Uhm, since nobody on Earth even knows what disinformation even is, why would anyone with a brain want to discuss it?

I can explain disinformation to you. It’s whatever nonsense you post.

Disinformation is code for I don’t like what you are saying.

No, it’s not. Disinformation is purposely posting misleading or false information. Something you have always done here.

Meaning you are again for the umpteenth time running cover for anti-Free Speech demons.

You are very, very dumb.

Disinformation. Indeed.

Fuck off.

Scary Devil Monastery (profile) says:

Re: Re: What?

"…your type have been trained to live on another planet mentally."

Oh, let’s not give Restless94110 the credit due to insanity we have to provide for Baghdad Bob. Old Restless, Koby, and Shel10 know exactly that what they’re pushing is nonsense.

They want a government guarantee that they will be allowed to walk into every restaurant, bar, mall or open forum and post diatribes about the superiority of the white race without the owners of the venue being able to show them the door.

They know damn well that’s not free speech and that’s ok with them because their kind never believed in free speech to begin with – not anymore than they believe in human equality.

Scary Devil Monastery (profile) says:

Re: What?

"Disinformation is code for I don’t like what you are saying. "

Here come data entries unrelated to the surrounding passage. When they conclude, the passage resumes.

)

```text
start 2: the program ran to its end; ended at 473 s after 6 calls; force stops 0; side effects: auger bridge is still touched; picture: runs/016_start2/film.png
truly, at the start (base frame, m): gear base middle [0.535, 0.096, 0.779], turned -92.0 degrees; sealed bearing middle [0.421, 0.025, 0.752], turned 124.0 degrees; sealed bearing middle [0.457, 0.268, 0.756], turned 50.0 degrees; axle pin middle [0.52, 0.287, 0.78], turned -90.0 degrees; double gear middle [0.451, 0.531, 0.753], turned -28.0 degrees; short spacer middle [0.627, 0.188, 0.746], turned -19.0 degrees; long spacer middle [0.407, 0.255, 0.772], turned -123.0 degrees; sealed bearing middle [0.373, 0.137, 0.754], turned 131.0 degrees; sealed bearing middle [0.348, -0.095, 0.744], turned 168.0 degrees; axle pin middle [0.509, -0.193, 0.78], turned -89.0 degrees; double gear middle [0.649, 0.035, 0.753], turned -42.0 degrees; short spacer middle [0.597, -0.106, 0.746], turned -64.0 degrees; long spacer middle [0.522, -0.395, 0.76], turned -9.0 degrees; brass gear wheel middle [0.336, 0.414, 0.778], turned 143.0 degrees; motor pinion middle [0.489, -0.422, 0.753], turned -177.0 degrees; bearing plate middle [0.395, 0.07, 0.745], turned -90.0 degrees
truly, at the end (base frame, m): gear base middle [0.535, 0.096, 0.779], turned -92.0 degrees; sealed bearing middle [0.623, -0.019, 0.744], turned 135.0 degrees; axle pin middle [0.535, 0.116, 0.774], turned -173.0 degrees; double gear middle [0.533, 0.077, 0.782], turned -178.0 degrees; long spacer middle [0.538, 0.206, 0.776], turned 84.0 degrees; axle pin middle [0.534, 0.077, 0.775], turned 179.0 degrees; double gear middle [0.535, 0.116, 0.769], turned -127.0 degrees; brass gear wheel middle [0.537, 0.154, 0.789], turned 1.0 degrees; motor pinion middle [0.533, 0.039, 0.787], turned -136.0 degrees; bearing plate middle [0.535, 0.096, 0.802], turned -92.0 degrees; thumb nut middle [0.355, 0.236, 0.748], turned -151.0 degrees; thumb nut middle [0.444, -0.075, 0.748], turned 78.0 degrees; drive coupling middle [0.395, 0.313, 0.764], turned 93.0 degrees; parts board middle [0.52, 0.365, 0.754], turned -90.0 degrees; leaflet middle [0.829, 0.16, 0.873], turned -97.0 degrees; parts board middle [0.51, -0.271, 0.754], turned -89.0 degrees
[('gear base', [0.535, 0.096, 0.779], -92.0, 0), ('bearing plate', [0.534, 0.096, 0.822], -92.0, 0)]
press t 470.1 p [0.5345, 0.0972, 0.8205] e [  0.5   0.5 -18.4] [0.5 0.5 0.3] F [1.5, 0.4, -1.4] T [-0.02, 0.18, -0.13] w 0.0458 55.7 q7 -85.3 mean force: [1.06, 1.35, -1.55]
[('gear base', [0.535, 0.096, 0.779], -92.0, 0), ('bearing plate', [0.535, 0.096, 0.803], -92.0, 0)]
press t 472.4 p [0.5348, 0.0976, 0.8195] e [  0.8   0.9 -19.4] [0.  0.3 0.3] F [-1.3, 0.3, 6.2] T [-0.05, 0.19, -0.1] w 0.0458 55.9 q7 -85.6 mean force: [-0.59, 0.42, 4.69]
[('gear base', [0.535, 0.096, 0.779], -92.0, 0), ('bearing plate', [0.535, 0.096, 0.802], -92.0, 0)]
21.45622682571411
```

Only if what you are saying happens to be outrageously false. I realize, however, that to someone as invested in the white side of things as you are, you may have a big issue with not liking what reality keeps telling you and are thus similarly invested in claiming that what you don’t like also can not be factually true. Like a statement that black lives are as important as white ones, for instance.

"…you are again for the umpteenth time running cover for anti-Free Speech demons. "

And for the umpteenth time we all have to remind you that the bar or platform owner throwing you out for disturbing the other patrons by heiling too loudly isn’t against free speech.

You "Proud" boys really keep trying to push the idea that your right to speak freely includes overriding everyone else’s right to not have to host you. That’s not the case and never will be.